[Rusty Simmons] from New York City at a microphone center stage:
“I’m going to sing every other line of the song…My twin sister is going to sing
the alternate lines”
With the panel blindfolded, Rusty and
her sister also alternated answering the questions. Her sister’s name is never mentioned, and the
song they perform, “Johnny Don’t Look Now,” appears never to have charted.

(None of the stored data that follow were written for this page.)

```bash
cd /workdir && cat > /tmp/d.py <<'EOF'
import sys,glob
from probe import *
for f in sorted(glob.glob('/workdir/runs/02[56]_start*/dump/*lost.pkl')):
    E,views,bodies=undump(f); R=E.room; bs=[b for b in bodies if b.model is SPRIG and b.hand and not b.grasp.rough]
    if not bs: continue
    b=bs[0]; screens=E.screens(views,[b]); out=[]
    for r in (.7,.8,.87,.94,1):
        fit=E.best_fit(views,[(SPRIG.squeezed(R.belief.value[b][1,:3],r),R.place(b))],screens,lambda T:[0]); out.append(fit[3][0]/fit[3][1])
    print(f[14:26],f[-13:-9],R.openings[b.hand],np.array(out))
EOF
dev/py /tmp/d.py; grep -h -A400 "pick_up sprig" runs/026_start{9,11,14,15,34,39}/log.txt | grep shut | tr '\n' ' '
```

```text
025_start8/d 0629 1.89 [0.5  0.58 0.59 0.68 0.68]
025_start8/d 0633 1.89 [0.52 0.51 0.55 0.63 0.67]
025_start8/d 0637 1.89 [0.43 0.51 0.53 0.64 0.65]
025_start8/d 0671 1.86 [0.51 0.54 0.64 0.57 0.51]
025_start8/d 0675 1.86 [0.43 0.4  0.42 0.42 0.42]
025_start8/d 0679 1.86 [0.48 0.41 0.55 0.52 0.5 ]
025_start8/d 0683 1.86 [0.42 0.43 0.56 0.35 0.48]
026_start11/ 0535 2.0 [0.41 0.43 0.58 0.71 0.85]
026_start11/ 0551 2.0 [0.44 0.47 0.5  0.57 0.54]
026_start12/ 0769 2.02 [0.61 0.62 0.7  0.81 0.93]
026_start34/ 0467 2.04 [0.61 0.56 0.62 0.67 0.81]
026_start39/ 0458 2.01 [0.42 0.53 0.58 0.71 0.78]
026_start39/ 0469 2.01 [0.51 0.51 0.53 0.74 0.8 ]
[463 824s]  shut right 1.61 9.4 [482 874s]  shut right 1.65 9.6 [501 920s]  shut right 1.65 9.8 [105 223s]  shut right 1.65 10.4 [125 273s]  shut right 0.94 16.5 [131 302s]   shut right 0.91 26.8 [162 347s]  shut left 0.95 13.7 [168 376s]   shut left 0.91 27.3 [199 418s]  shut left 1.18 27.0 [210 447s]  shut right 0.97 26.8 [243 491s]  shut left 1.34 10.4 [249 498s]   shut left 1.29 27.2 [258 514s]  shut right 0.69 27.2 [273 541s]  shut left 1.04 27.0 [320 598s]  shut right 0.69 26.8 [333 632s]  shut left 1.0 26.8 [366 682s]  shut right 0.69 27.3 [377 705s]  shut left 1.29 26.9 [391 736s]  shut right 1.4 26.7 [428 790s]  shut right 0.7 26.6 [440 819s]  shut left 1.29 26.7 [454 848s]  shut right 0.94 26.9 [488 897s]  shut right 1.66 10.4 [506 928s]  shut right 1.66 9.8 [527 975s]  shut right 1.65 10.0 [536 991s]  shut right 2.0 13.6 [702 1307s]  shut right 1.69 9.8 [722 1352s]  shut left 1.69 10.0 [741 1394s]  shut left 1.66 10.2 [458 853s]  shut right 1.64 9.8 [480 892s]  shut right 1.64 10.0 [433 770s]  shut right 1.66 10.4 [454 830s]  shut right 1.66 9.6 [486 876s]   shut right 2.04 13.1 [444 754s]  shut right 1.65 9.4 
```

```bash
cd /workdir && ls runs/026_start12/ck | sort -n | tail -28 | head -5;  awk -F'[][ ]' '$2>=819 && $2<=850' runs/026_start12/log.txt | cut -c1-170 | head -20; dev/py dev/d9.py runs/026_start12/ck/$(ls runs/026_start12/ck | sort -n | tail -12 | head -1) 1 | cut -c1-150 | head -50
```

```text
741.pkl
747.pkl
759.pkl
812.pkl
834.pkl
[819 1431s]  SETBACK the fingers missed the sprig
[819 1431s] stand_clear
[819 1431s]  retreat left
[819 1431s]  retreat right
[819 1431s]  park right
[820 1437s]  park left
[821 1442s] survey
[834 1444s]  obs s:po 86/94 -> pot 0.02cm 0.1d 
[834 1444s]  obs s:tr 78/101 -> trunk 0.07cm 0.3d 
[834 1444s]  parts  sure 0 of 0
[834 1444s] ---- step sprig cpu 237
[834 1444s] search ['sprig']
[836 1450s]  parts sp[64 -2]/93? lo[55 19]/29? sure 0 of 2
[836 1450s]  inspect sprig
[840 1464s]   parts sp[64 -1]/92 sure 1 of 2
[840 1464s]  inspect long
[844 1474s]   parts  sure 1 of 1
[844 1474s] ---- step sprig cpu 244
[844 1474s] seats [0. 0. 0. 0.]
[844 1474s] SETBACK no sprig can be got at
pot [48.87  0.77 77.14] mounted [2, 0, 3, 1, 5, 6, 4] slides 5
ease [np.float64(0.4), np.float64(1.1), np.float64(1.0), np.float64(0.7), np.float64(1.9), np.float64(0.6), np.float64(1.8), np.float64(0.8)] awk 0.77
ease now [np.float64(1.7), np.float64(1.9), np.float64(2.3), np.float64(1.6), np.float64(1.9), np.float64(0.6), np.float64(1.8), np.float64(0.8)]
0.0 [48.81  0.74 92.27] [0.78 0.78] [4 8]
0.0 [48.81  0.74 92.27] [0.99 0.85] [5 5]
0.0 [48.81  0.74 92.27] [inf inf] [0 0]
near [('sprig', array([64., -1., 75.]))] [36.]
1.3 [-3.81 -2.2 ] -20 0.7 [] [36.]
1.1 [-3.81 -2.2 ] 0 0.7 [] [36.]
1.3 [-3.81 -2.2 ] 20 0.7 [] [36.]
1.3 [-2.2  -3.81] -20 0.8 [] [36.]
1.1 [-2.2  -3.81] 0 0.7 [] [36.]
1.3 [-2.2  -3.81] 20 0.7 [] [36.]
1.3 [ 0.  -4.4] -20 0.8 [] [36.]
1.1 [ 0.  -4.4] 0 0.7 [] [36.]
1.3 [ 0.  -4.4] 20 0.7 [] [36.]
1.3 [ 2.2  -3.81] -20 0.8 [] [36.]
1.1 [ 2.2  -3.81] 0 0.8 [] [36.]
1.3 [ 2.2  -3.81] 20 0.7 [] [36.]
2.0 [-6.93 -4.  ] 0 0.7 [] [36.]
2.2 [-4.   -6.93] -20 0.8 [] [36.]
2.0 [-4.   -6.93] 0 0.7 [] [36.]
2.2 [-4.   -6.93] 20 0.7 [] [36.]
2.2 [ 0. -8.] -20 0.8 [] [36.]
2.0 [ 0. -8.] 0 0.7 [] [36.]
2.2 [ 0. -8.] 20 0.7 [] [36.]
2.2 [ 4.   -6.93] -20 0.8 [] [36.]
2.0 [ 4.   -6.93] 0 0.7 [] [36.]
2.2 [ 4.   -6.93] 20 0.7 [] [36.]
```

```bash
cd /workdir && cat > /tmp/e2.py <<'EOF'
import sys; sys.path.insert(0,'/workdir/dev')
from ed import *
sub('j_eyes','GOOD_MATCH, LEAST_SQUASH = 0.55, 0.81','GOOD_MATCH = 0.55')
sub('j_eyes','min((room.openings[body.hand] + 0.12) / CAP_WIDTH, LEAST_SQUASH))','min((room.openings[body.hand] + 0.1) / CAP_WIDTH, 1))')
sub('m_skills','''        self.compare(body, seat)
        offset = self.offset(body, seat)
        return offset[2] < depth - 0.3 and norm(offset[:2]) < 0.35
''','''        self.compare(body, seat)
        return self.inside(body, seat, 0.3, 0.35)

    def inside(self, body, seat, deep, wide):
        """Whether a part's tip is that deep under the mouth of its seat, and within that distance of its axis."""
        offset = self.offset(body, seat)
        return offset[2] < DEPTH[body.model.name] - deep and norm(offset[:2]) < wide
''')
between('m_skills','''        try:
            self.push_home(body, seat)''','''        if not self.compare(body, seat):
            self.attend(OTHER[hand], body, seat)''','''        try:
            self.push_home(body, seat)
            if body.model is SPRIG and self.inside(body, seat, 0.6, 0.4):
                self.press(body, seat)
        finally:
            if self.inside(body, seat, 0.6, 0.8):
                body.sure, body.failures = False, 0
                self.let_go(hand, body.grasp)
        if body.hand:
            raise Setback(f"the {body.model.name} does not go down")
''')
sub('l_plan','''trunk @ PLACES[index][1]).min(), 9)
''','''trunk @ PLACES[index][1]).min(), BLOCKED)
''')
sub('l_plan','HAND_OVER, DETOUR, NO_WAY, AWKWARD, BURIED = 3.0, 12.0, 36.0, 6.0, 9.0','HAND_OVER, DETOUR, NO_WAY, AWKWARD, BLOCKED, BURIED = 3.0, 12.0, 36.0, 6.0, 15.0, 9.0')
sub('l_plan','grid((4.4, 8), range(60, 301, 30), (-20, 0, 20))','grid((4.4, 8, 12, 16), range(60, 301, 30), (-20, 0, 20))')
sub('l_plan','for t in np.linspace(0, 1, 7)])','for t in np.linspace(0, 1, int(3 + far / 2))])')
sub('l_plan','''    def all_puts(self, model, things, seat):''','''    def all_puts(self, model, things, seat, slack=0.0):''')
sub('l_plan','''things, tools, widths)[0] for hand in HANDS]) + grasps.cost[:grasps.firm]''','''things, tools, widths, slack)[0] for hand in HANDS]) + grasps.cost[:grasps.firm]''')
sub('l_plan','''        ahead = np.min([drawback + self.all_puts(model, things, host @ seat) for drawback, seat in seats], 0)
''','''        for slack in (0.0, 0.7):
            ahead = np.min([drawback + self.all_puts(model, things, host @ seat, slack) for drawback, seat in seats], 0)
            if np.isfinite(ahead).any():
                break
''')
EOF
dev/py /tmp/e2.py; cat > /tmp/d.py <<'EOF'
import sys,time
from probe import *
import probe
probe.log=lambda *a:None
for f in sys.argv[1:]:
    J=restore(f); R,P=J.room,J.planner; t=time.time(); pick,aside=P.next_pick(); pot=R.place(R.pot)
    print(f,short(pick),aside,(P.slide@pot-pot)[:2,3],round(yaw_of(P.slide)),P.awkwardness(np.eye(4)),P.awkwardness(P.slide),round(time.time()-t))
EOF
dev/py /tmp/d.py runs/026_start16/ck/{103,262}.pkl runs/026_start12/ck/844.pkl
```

Special Guest Burgess Meredith performs a dramatic reading of a comic story written by Garry many years ago. Hugh
the Blue Gnu was one of Garry’s radio monologues, which Garry taped on the
Decca label in 1944. Meredith is
directing The Thurber Carnival (1960)
on Broadway.
Bill Sorensen from Jefferson, Iowa: “I’m going to give Garry and
the panel…trampoline bouncing lessons”
I’ve Got A
Secret is once again capitalizing on the latest craze. The modern trampoline was invented by two
Iowa men in 1936, who named their trademarked device after the Spanish word for
diving board, trampolin. Sorensen is not only the president and
founder of American Trampoline Company (later American Athletic Equipment Company),
he was the Big Ten trampoline champion in 1953 as part of the University of
Iowa gymnastics team. Competitive trampolining would become an Olympic sport in
2000.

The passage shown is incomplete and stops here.